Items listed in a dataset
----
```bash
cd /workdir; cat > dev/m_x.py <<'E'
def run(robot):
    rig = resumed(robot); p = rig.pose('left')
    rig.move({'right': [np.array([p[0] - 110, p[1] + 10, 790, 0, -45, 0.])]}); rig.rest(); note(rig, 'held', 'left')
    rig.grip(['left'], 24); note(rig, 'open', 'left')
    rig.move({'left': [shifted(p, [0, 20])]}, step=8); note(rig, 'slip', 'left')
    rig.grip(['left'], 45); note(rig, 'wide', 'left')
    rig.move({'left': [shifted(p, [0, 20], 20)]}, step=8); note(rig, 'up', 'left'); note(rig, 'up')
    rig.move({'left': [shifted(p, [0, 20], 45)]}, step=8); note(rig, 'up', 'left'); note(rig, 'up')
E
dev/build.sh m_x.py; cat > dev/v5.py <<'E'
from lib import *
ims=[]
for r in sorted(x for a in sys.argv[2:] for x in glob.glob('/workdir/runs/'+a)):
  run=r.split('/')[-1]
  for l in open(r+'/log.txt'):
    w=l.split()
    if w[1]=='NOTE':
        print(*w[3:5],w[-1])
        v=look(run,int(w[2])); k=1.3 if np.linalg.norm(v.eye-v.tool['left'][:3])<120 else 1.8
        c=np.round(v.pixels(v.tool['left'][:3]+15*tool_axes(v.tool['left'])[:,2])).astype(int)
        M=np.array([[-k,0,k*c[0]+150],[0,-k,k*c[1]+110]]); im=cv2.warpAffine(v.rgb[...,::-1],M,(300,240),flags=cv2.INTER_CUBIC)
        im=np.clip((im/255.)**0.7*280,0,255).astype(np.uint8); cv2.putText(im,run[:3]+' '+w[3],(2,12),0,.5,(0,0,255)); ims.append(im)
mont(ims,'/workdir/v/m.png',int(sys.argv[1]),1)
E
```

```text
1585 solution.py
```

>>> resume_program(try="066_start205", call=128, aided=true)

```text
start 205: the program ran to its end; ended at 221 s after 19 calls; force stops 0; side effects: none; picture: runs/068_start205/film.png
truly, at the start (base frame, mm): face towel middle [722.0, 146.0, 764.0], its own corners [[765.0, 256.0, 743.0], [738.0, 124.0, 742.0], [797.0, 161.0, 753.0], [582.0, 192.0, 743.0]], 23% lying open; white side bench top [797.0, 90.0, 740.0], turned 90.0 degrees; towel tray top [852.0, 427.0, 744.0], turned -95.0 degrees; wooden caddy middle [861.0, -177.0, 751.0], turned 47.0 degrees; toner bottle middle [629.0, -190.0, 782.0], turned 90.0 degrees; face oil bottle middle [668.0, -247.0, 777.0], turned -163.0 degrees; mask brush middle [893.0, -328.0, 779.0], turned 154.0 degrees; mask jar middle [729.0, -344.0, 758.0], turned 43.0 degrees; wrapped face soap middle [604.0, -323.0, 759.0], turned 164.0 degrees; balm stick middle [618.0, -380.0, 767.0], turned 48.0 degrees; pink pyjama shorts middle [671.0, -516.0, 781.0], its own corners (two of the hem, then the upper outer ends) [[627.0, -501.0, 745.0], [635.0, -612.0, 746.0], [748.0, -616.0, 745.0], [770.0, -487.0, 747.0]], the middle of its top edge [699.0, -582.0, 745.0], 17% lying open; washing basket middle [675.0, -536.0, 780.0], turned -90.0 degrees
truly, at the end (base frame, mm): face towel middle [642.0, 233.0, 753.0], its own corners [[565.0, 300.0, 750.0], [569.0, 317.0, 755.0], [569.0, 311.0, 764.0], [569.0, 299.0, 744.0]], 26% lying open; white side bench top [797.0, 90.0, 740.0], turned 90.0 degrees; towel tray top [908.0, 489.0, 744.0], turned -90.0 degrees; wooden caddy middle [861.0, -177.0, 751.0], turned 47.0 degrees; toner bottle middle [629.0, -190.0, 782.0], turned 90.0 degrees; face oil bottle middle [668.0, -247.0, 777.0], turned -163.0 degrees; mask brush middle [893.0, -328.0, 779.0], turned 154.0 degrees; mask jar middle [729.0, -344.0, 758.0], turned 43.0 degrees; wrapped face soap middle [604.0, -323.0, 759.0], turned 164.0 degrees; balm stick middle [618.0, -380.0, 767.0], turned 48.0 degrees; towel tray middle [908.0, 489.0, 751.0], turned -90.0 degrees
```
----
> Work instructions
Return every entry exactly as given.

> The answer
```bash
cd /workdir; cat > dev/m_x.py <<'E'
def run(robot):
    rig = resumed(robot); p = rig.pose('left')
    rig.move({'right': [np.array([p[0] - 110, p[1] + 10, 790, 0, -45, 0.])]}); rig.rest(); note(rig, 'held', 'left')
    rig.grip(['left'], 24); note(rig, 'open', 'left')
    rig.move({'left': [shifted(p, [0, 20])]}, step=8); note(rig, 'slip', 'left')
    rig.grip(['left'], 45); note(rig, 'wide', 'left')
    rig.move({'left': [shifted(p, [0, 20], 20)]}, step=8); note(rig, 'up', 'left'); note(rig, 'up')
    rig.move({'left': [shifted(p, [0, 20], 45)]}, step=8); note(rig, 'up', 'left'); note(rig, 'up')
E
dev/build.sh m_x.py; cat > dev/v5.py <<'E'
from lib import *
ims=[]
for r in sorted(x for a in sys.argv[2:] for x in glob.glob('/workdir/runs/'+a)):
  run=r.split('/')[-1]
  for l in open(r+'/log.txt'):
    w=l.split()
    if w[1]=='NOTE':
        print(*w[3:5],w[-1])
        v=look(run,int(w[2])); k=1.3 if np.linalg.norm(v.eye-v.tool['left'][:3])<120 else 1.8
        c=np.round(v.pixels(v.tool['left'][:3]+15*tool_axes(v.tool['left'])[:,2])).astype(int)
        M=np.array([[-k,0,k*c[0]+150],[0,-k,k*c[1]+110]]); im=cv2.warpAffine(v.rgb[...,::-1],M,(300,240),flags=cv2.INTER_CUBIC)
        im=np.clip((im/255.)**0.7*280,0,255).astype(np.uint8); cv2.putText(im,run[:3]+' '+w[3],(2,12),0,.5,(0,0,255)); ims.append(im)
mont(ims,'/workdir/v/m.png',int(sys.argv[1]),1)
E
```

```text
1585 solution.py
```

>>> resume_program(try="066_start205", call=128, aided=true)

```text
start 205: the program ran to its end; ended at 221 s after 19 calls; force stops 0; side effects: none; picture: runs/068_start205/film.png
truly, at the start (base frame, mm): face towel middle [722.0, 146.0, 764.0], its own corners [[765.0, 256.0, 743.0], [738.0, 124.0, 742.0], [797.0, 161.0, 753.0], [582.0, 192.0, 743.0]], 23% lying open; white side bench top [797.0, 90.0, 740.0], turned 90.0 degrees; towel tray top [852.0, 427.0, 744.0], turned -95.0 degrees; wooden caddy middle [861.0, -177.0, 751.0], turned 47.0 degrees; toner bottle middle [629.0, -190.0, 782.0], turned 90.0 degrees; face oil bottle middle [668.0, -247.0, 777.0], turned -163.0 degrees; mask brush middle [893.0, -328.0, 779.0], turned 154.0 degrees; mask jar middle [729.0, -344.0, 758.0], turned 43.0 degrees; wrapped face soap middle [604.0, -323.0, 759.0], turned 164.0 degrees; balm stick middle [618.0, -380.0, 767.0], turned 48.0 degrees; pink pyjama shorts middle [671.0, -516.0, 781.0], its own corners (two of the hem, then the upper outer ends) [[627.0, -501.0, 745.0], [635.0, -612.0, 746.0], [748.0, -616.0, 745.0], [770.0, -487.0, 747.0]], the middle of its top edge [699.0, -582.0, 745.0], 17% lying open; washing basket middle [675.0, -536.0, 780.0], turned -90.0 degrees
truly, at the end (base frame, mm): face towel middle [642.0, 233.0, 753.0], its own corners [[565.0, 300.0, 750.0], [569.0, 317.0, 755.0], [569.0, 311.0, 764.0], [569.0, 299.0, 744.0]], 26% lying open; white side bench top [797.0, 90.0, 740.0], turned 90.0 degrees; towel tray top [908.0, 489.0, 744.0], turned -90.0 degrees; wooden caddy middle [861.0, -177.0, 751.0], turned 47.0 degrees; toner bottle middle [629.0, -190.0, 782.0], turned 90.0 degrees; face oil bottle middle [668.0, -247.0, 777.0], turned -163.0 degrees; mask brush middle [893.0, -328.0, 779.0], turned 154.0 degrees; mask jar middle [729.0, -344.0, 758.0], turned 43.0 degrees; wrapped face soap middle [604.0, -323.0, 759.0], turned 164.0 degrees; balm stick middle [618.0, -380.0, 767.0], turned 48.0 degrees; towel tray middle [908.0, 489.0, 751.0], turned -90.0 degrees
```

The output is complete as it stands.